China's internet laws have spawned some of the largest companies in the worldAlibaba, Baidu and Tencentbut their ventures abroad have been mostly desultory

Alex Zhu, co-founder of Musical.ly, a Chinese start-up that chose to build its business abroad. Photo: Gilles Sabrie/The New York TimesPremium
Alex Zhu, co-founder of Musical.ly, a Chinese start-up that chose to build its business abroad. Photo: Gilles Sabrie/The New York Times

Hong Kong: For teenagers who like to sing along with Ariana Grande and Flo Rida, Musical.ly is a must-have. The app that lets users lip sync and dance in their own music videos boasts 100 million users and partners with pop stars like Grande and Meghan Trainor.

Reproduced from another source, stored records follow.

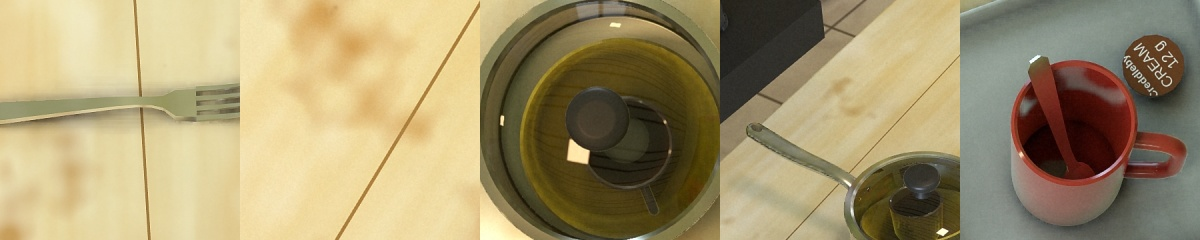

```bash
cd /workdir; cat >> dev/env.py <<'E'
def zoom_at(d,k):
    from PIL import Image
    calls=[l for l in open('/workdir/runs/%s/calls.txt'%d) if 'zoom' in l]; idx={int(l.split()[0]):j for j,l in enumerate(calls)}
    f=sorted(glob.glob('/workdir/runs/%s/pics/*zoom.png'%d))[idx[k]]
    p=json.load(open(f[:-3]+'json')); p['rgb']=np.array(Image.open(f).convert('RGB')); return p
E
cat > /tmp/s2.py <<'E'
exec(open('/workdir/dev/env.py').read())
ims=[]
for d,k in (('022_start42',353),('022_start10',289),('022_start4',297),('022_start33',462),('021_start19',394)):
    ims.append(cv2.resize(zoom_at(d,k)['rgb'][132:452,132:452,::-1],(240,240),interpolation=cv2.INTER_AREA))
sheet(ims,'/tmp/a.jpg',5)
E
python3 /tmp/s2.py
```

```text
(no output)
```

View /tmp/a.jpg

It’s not easy to tell Musical.ly is Chinese—and that’s deliberate. To find success in America, its parent company has ignored China, its home market and a country with 700 million Internet users.

The reason is simple, says Alex Zhu, co-founder of Shanghai-based Musical.ly: China’s Internet is fundamentally different from the one used in much of the rest of the world.

“It’s still very difficult to get into China," said Zhu, who studied civil engineering at Zhejiang University in the eastern city of Hangzhou. “It’s a closed environment, and you have to be quite different to compete in that market."

Two decades after Beijing began walling off its homegrown Internet from the rest of the planet, the digital world has split between China and everybody else. That has prevented American technology companies such as Facebook and Uber, which recently agreed to sell its China operations, from independently being able to tap the Chinese market.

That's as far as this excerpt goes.